A prática não requer uma condição especial. “Seja o mais simples possível, menos rito. Não há territórios, apenas vida se manifestando”, afirma. As únicas exigências são: sentar-se em uma cadeira com a coluna ereta, pousar o dorso dos dedos da mão esquerda sobre os dedos da mão direita e tocar os polegares.
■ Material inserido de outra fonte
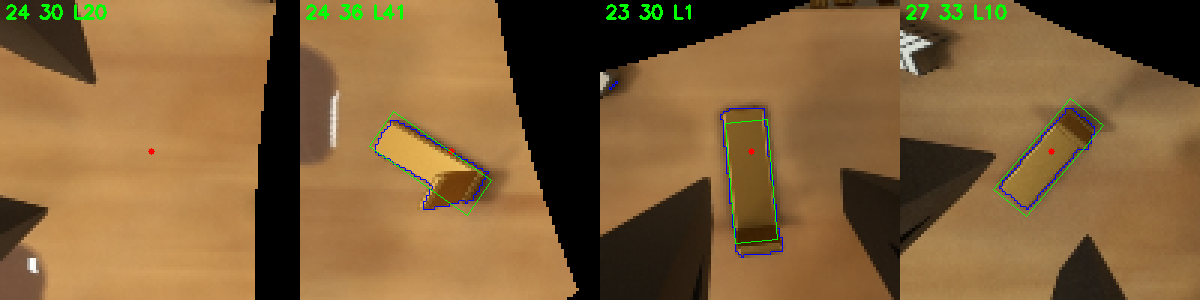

“Eu proponho que você inspire e expire de forma lenta e profunda, absorvendo tudo o que acontece ao seu redor e aceitando toda essa carga Inspire cinco segundos, segura quatro e solta sete. Inspire e expire todos os sons e silêncios, sem julgamentos, apenas observe. Observe as tenções do corpo e tenha consciência de você mesmo. Jogue o ar para esses pontos de tensão e deixe os pensamentos vir. No final, junte as mãos, palma com palma, a faça uma referência a prática da meditação”, explica.

 

APRECIE O MOMENTO

A apreciação do momento é uma joia para a Monja Heinshi. De acordo com ela, é no presente que a vida acontece, que o passado se manifesta e o futuro se condiciona. Ao invés de gastar energia preocupado com outros momentos, a líder budista recomenda cultuar pequenas coisas e quebrar paradigmas de rotina.

 

NÃO FUJA DA ANSIEDADE

O primeiro passo para controlar a ansiedade é não fugir dela. É preciso reconhecê-la, não negá-la. “Lave as mãos do vírus do medo. O que está acontecendo com a gente é real e está todo mundo na mesma situação. Nós criamos uma ideia de que não temos a capacidade de virada, mas o isolamento vai transformar nosso psiquismo”, diz Heinshi.

Após reconhecer a ansiedade, a Monja sugere olhar para o que está acontecendo ao redor e se inspirar em bons exemplos para reverter essa energia em uma mais propositiva.